We watched Kurosawa's film Kagemusha last night. I had seen it previously, but it was 25 years ago; neither laurellady nor madelineusher had seen it before. It was even better than I remembered it, and we were all crying at the end. I can't recommend this film highly enough. Among its many other merits, the cinematography is just astonishing; shot after shot made me lose track of the plot as I drank in the sheer beauty of what I was seeing on the screen. We watched it in Japanese with English subtitles, with madelineusher providing a running commentary on nuances of language and culture she noticed which the subtitles didn't capture. I've been picking up bits and pieces of Japanese from her as she has been learning the language in school, and I had one of those breakthrough moments in language acquisition last night when I, too, noticed a mismatch between the dialog and the corresponding subtitles. Mine was tiny -- a character exclaimed "What?!" ("Nani?!") in the audio before asking a question about surprising news, but that didn't appear in the subtitles -- but I was inordinately proud of myself nonetheless. I'm very pleased that I got at least some of my dad's knack for languages.

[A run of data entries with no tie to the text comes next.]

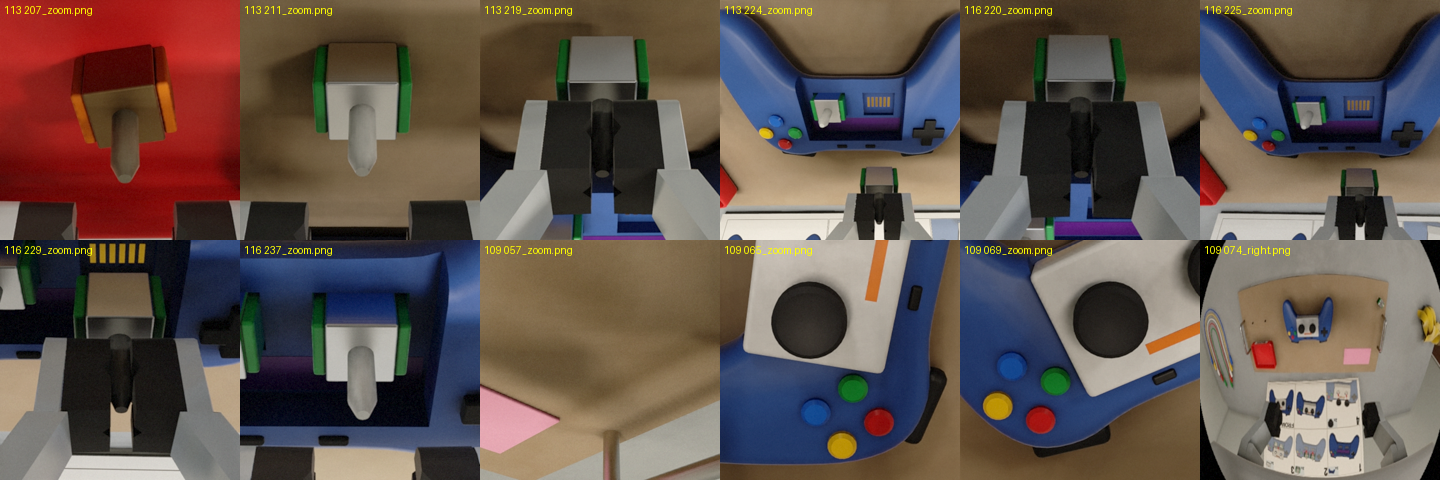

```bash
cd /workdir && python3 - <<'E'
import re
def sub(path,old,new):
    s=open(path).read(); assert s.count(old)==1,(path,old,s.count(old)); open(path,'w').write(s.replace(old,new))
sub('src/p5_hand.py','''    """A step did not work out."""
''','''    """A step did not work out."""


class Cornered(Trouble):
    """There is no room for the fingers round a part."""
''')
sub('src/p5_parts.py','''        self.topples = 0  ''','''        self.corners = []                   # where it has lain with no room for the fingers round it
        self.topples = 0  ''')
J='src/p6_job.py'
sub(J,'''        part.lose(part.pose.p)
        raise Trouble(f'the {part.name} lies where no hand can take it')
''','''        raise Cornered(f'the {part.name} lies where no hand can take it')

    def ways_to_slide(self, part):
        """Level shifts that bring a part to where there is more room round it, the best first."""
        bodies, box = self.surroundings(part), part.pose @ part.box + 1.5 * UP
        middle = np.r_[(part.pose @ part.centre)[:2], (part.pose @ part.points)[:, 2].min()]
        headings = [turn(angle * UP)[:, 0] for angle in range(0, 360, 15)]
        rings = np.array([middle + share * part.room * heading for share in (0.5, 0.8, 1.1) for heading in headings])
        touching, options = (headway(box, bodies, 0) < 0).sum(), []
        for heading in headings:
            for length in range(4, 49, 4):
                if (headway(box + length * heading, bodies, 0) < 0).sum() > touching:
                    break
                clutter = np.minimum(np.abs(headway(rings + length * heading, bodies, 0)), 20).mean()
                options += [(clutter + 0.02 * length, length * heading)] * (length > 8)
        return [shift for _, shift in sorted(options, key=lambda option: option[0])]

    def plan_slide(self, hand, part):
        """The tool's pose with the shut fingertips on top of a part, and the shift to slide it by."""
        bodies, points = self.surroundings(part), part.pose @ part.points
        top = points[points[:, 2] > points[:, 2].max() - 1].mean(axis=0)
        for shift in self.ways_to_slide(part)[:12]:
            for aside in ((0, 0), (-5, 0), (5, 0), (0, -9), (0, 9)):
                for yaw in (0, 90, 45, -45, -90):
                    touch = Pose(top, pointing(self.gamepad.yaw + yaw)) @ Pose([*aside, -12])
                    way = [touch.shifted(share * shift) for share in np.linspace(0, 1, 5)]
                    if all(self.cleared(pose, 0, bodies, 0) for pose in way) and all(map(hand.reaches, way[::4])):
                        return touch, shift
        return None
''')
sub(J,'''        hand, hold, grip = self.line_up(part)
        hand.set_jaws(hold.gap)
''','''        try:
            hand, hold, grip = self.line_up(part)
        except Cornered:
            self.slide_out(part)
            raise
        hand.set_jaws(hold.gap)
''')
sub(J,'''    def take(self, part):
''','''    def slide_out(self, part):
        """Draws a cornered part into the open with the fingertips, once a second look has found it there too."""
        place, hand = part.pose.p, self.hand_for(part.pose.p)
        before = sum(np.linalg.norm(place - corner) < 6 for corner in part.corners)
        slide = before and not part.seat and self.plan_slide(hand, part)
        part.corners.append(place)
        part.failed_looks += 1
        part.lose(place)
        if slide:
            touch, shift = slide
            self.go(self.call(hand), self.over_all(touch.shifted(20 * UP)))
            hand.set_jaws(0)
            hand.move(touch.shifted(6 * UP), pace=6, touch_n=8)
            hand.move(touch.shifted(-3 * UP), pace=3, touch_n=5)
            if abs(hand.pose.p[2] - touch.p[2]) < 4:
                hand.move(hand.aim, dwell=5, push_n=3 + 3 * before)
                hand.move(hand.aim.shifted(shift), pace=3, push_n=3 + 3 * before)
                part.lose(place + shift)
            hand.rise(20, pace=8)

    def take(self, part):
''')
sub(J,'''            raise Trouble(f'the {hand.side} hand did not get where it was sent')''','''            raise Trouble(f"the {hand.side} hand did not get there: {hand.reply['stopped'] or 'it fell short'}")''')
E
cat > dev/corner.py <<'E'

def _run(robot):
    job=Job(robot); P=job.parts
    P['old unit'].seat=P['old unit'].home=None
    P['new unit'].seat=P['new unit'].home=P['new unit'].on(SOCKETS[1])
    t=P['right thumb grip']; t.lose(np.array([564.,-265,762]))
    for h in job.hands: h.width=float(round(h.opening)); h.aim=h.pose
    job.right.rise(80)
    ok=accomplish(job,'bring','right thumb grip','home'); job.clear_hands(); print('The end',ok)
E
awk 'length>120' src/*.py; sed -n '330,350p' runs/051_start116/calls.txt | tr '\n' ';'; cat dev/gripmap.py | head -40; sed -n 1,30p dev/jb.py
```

madelineusher got her latest AP test scores in the mail yesterday: US History: 5 Calculus B/C: 5 Chemistry: 4
She almost backed out of taking the calculus test because she didn't feel prepared for it. I guess she picked up that "I'm a fraud" gene from me...sorry, kid. These scores, combined with her previous 5/5/4 triplet from last summer, qualify her as an "AP Scholar with Distinction", the highest category you can get based on AP scores that doesn't narrow down to a single individual per state/gender combination. And I thought we were getting a lot of mail from colleges before... Now the white-knuckle wait is to see whether she makes it into the upper tier of the National Merit Scholar program. That would unlock a whole lot of college scholarship money, which would be of great help sending her somewhere with ivy rather than aluminum siding on the walls. Meanwhile, in non-family news, attendance for my "Gnostic Boot Camp" session at LVX last night was gratifyingly large. After a couple of years when no more than half a dozen people showed up for these, suddenly we're packing the room every month. I guess persistence pays off. The discussion (concerning the Collects of the Gnostic Mass) was extremely productive and a lot of fun. It's amazing how refreshing doing the actual work can be after a few days of reading rants on LJ. Tonight I'm going to go see A Scanner Darkly with anubis75 and lady_saffir. I love the book, so I'm praying the movie lives up to it. Reviewers I trust have been praising it, so I'm optimistic. I'll post a review tomorrow.